Otoczona kamiennym murem budowla, rozbudowana i przebudowana w latach 1911-1913, z wieżą z 1771 r. (chorągiewka z datą 1720) charakteryzuje się materiałem budulcowym, jakim jest cegła i kamień polny. W masywnej wieży znajduje się wejście. Łapiąc i naciskając klamkę, drzwi otwierają się, a w środku dwie osoby zwiedzające, które po chwili wychodzą. Mam więc pełen komfort, jaki zdarza się bardzo rzadko. Wewnątrz wzrok przyciąga niemal wszystko, począwszy od ołtarza, a kończąc na malowidłach i barwnych witrażach.
W Sząbruku uwagę zwracają również murowane budynki, czasem z charakterystycznymi kapliczkami przy nich.
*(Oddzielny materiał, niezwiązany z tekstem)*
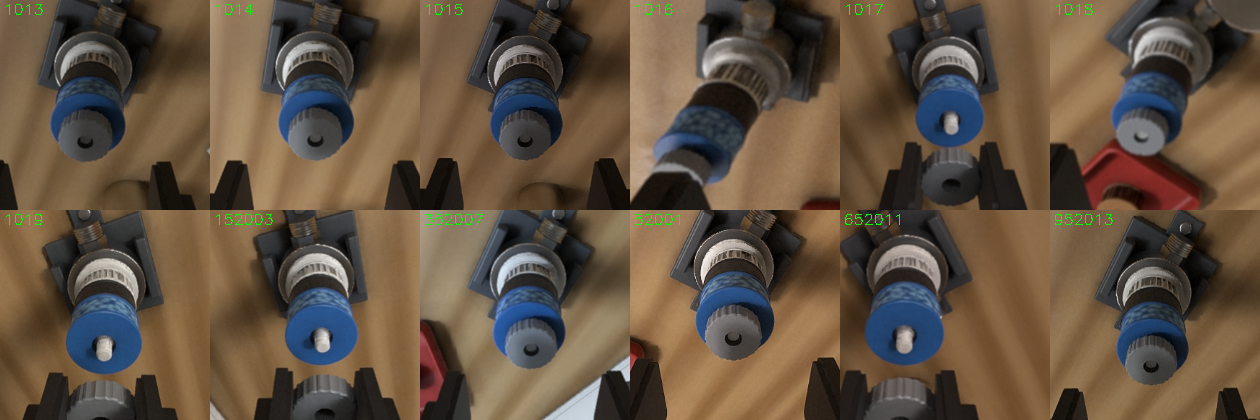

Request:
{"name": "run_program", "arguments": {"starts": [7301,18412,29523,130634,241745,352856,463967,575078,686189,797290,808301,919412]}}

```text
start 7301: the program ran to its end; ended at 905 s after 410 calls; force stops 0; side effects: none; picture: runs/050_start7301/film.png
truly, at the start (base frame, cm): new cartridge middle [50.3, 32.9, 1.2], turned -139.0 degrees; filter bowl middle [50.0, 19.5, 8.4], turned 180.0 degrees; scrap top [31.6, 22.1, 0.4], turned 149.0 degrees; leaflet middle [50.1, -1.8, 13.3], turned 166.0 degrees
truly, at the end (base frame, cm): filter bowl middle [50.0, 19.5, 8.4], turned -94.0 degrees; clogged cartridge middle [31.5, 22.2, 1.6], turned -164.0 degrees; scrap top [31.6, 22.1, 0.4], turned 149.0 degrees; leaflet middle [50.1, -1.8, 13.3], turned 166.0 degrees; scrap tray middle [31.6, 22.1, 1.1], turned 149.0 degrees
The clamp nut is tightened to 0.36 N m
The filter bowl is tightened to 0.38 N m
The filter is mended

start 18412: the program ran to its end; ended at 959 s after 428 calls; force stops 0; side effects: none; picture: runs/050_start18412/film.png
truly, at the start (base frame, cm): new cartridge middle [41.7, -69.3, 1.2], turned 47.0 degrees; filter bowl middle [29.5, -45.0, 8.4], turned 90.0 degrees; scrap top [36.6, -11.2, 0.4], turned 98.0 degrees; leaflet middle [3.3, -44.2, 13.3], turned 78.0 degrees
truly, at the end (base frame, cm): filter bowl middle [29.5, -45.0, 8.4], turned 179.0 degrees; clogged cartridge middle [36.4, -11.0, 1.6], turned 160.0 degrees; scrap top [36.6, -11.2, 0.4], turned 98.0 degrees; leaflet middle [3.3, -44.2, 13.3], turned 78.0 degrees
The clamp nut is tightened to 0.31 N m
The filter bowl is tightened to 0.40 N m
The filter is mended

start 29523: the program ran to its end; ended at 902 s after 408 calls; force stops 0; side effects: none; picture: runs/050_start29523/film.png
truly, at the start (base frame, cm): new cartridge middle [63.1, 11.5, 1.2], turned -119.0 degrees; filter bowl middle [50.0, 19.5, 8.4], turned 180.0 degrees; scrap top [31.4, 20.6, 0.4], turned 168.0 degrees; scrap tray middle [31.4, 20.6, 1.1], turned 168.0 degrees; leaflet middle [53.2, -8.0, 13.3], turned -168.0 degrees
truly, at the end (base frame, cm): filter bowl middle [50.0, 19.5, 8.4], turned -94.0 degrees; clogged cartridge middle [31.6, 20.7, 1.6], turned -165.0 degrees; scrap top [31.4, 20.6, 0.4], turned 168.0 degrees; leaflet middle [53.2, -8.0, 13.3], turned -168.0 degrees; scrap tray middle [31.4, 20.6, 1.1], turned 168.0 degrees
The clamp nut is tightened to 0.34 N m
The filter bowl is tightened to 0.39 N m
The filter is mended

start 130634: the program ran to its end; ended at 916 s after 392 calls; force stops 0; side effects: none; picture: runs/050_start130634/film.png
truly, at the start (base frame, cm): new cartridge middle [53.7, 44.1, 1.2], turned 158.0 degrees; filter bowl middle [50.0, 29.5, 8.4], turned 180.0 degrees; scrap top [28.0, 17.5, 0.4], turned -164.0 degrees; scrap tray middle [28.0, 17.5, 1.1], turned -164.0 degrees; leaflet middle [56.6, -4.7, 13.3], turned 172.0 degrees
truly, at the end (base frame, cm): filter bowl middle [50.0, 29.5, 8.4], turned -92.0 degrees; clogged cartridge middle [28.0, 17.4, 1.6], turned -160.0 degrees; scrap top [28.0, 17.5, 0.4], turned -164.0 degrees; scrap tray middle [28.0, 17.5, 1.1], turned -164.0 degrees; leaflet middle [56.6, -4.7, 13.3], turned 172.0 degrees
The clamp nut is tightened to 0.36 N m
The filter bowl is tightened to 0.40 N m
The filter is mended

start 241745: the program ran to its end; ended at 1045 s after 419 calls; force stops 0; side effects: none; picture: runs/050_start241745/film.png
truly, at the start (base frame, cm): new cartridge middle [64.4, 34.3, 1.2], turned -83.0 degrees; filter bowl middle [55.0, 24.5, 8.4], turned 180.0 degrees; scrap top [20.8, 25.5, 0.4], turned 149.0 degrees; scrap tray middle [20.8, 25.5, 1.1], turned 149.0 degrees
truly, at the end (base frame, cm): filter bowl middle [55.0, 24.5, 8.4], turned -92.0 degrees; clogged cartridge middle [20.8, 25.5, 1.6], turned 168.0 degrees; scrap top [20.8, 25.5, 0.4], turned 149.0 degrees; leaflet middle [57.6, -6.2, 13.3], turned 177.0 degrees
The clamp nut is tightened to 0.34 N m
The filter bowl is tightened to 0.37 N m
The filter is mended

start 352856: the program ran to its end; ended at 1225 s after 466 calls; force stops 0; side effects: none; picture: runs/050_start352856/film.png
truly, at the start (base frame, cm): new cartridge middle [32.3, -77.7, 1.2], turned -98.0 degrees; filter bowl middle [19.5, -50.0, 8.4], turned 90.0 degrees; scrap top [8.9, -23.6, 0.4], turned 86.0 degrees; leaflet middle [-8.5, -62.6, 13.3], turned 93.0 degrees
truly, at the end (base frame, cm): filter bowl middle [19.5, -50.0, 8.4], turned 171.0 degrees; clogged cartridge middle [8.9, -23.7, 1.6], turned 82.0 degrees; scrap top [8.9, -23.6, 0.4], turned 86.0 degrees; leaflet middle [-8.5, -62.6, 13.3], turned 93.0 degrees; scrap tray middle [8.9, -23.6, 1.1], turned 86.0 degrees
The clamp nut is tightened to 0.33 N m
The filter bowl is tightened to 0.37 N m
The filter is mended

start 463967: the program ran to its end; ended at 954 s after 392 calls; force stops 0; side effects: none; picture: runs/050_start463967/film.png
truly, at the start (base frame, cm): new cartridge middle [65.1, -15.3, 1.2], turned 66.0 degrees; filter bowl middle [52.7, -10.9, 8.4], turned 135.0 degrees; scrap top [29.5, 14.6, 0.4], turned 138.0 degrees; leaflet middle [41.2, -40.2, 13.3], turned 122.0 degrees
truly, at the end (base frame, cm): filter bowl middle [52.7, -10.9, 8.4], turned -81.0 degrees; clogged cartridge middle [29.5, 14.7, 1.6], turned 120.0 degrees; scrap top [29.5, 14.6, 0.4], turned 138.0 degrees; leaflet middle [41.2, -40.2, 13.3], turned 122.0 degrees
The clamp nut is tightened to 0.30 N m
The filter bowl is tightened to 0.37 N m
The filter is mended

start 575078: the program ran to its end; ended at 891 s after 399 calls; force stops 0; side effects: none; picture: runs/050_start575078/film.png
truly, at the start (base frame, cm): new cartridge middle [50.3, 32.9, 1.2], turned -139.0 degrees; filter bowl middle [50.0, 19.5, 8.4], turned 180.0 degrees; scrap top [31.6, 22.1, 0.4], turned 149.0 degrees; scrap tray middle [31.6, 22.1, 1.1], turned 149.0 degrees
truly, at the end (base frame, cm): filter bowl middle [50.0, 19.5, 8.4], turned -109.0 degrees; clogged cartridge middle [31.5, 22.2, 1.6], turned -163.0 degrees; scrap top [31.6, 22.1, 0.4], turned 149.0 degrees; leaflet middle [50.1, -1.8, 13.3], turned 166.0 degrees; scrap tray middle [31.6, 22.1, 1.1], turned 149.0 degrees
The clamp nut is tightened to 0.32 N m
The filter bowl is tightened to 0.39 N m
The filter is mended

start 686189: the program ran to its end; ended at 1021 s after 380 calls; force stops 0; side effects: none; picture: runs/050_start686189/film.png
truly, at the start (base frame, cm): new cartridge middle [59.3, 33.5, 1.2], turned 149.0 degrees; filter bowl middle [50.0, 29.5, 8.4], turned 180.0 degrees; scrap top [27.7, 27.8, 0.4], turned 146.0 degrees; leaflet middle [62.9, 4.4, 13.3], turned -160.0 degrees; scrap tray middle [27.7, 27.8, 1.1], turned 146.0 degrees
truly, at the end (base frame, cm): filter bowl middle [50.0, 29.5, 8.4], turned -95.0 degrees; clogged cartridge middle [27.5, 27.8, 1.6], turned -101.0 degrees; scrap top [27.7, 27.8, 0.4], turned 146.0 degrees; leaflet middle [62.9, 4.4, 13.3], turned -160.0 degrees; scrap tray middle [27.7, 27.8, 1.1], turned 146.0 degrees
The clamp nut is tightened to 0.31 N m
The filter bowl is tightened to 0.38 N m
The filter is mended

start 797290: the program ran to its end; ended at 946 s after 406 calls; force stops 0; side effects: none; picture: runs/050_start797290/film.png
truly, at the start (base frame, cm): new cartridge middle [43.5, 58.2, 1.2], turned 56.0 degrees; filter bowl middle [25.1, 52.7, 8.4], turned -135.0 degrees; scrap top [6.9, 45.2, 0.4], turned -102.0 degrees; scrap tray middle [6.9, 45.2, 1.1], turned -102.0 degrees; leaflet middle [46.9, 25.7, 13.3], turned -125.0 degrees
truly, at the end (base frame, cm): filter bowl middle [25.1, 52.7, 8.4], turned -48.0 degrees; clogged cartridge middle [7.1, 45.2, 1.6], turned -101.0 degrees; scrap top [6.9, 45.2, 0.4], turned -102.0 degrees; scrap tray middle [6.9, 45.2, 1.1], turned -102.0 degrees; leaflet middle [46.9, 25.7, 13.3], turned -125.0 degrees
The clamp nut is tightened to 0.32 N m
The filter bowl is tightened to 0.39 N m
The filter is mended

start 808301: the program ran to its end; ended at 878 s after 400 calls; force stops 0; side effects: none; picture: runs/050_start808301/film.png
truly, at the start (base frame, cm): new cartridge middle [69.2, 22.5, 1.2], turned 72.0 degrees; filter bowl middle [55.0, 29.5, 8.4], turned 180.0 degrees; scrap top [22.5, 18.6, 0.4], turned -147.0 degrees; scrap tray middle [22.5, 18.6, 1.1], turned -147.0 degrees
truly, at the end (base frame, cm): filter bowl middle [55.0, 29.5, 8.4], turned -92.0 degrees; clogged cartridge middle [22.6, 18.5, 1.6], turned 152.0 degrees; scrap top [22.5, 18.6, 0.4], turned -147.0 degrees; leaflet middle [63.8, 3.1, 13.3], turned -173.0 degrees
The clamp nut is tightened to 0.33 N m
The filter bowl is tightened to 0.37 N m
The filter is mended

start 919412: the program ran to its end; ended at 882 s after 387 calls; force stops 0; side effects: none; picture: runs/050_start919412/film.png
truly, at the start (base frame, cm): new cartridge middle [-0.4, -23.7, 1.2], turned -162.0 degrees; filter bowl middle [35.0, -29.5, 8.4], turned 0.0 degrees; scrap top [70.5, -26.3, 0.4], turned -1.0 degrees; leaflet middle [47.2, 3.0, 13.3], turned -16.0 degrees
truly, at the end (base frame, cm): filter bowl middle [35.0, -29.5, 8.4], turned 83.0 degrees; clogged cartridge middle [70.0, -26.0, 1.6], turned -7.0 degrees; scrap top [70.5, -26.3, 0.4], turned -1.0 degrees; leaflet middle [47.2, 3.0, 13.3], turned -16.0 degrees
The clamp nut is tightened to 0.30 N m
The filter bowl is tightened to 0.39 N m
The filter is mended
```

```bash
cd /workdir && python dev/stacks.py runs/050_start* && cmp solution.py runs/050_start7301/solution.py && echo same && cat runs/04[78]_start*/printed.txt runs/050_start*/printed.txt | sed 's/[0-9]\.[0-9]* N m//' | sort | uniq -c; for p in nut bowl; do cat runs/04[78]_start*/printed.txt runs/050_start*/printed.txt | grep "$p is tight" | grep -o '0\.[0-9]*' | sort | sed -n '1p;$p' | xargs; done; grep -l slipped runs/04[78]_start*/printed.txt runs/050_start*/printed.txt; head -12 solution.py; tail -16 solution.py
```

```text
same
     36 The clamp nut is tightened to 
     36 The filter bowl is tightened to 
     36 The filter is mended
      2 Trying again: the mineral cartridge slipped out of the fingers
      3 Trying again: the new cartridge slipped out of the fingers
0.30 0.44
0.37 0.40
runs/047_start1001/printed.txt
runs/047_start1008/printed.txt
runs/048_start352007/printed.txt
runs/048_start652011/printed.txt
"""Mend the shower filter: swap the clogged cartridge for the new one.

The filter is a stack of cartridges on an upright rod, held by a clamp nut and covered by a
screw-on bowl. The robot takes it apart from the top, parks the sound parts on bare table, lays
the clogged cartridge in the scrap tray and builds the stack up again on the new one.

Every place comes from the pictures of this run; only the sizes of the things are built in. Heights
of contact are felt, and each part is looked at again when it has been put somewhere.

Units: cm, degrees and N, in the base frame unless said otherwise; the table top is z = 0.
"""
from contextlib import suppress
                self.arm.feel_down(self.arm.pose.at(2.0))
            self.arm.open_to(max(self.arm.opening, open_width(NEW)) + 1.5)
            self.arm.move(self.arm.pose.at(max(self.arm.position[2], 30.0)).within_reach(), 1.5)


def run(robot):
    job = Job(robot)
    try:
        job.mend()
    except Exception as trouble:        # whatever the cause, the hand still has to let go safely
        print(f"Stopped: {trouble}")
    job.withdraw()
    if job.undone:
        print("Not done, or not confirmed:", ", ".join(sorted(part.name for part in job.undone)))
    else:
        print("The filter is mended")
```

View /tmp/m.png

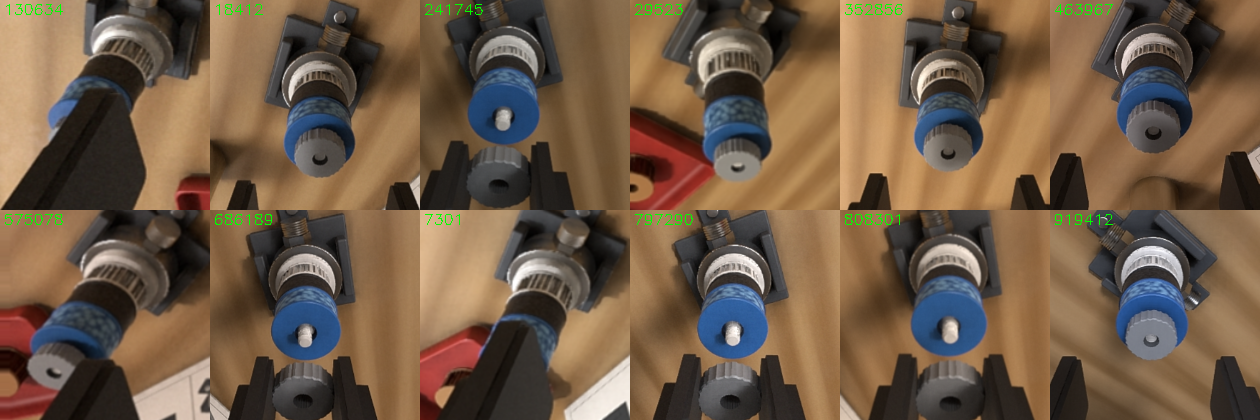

Opuszczam Sząbruk i pomału opuszczam też gminę Gietrzwałd. Przez Naterki i Gronity docieram do lasu. To już teren Tomaszkowa i gminy Stawiguda. Znajduje się tu nietypowa kapliczka- na pniu martwej sosny.
Po 850 m, licząc od kapliczki, wjeżdżam do Olsztyna i kieruję się w stronę zamkniętego cmentarza zlokalizowanego w dzielnicy Dajtki. Zanim jednak tam dotrę, ładną, nieutwardzoną drogą jadę jeszcze fragmentem lasu.
Mijam po drodze ceglany kościół z 1878 r., a za nim skręcam w ul. Sielską. Tutaj zlokalizowany jest ładnie usytuowany cmentarz otoczony drzewami, z murowaną kaplicą pw. św. Jana Nepomucena z roku 1909. Cmentarz jest zamknięty, bez możliwości pochówku, ale udostępniony do zwiedzania. Zachowało się tu sporo nagrobków oraz drewniany krzyż z 1872 r. o czym informuje umieszczona na nim chorągiewka.
Pozostały czas, jaki pozostał do odjazdu pociągu przeznaczam na odpoczynek nad jeziorem Ukiel.